According to the John Templeton Foundation website, “The Ideas Challenge is aimed at exploring novel theoretical, philosophical, or scientific ideas useful for advancing the study of goal-directed, goal-seeking, or goal-suited phenomena in nature. We invite bold thinking that asks how such exploration might open new avenues for inquiry.”
His Ideas Challenge entry, “Natural selection for purpose-driven cooperation in structured populations” was one of 50 chosen from a pool of more than 250 unique ideas for a $1000 prize. Within the Challenge’s “Models” track, which explores new investigative models on purposiveness or agency, Dr. Allen used the idea of a utility function to mathematically demonstrate how cooperative behaviors within population structures are purposeful—their purpose shaped by natural selection.
His proposal states:
Organisms, from microbes, insects, and plants to humans, engage in complex, cooperative, synergistic behaviors. How do these collective behaviors arise from natural selection? Is there a purpose that these cooperative behaviors serve? If so, how is this purpose shaped by structures (kin relationships, social networks, spatial geography, mating pattern, etc.) within the evolving population?
A rigorous examination of these questions must operate simultaneously on two levels: gene and organism. Natural selection favors genes that behave as if to maximize the spread of their copies. Genes can do this by increasing the fitness of their own bearers, and also by acting in synergy with copies in other individuals. This naturally-selected purpose of genes (to maximize the spread of their copies) manifests itself in organismal behavior, potentially furnishing organisms with their own goals and purposes.
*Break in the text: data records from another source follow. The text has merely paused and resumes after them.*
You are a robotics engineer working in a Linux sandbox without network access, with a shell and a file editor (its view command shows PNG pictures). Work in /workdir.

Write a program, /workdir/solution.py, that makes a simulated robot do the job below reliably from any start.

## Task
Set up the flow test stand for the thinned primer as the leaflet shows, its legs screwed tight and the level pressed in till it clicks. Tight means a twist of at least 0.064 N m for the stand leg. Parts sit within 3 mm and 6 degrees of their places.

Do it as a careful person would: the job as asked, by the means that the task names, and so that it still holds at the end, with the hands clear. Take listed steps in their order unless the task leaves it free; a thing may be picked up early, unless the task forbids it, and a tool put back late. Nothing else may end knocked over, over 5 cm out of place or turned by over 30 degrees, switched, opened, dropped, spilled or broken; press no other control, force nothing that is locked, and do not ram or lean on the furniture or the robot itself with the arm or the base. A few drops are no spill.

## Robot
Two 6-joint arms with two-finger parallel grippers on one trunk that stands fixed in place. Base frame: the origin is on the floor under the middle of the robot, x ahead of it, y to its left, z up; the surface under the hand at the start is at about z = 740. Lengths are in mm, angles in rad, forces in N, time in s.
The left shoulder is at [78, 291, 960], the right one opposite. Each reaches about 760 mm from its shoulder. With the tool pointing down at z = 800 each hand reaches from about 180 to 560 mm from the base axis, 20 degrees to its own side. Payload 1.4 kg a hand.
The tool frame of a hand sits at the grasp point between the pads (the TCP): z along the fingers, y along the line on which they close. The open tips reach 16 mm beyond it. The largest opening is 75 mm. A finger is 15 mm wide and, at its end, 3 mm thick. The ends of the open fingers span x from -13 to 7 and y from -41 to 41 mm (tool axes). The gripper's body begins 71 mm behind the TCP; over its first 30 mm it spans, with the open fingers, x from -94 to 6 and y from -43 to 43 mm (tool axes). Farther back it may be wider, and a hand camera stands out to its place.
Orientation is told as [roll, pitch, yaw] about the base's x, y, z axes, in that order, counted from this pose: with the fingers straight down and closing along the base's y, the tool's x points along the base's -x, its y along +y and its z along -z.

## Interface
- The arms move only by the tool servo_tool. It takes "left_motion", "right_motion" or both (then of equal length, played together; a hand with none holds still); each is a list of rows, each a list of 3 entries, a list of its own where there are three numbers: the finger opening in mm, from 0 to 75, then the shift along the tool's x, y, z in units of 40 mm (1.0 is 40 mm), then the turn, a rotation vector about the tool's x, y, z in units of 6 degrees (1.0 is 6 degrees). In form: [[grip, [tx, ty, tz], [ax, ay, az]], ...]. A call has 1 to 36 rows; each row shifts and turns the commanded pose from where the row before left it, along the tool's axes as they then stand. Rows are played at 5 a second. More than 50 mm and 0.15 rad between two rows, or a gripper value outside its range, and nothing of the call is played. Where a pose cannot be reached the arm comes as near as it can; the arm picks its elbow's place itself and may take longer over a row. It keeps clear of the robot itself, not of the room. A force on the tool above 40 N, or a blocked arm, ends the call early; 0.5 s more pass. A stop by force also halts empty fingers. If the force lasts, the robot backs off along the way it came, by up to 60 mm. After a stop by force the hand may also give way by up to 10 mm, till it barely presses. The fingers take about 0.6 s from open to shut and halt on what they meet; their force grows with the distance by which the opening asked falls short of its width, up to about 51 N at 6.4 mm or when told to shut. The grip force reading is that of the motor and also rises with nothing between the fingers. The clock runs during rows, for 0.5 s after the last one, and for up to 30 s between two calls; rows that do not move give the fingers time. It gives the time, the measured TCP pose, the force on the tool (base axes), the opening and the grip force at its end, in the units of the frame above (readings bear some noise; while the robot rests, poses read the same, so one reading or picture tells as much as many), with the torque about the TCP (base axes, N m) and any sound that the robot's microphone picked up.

"I've always been fascinated by how living things come together to form cooperative societies,” said Dr. Allen. “And by creating and studying mathematical models, you can investigate these kind of ‘big questions’ using only a pencil and paper.”
Dr. Allen’s research focuses on evolutionary game theory and using mathematical modeling to help illuminate the organisms, patterns, and behaviors that emerge from evolution—including how the how the spatial or social structure of a population affects its evolution and how the genetic evolution of cancer as tumors grow and develop within an organism. His research has appeared in the prestigious multidisciplinary scientific journal Nature and its sub-journal Nature Communications, and was awarded, along with Associate Professor of Mathematics Dr. Christine Sample, a National Science Foundation grant, which propelled further investigation involving Emmanuel College undergraduates.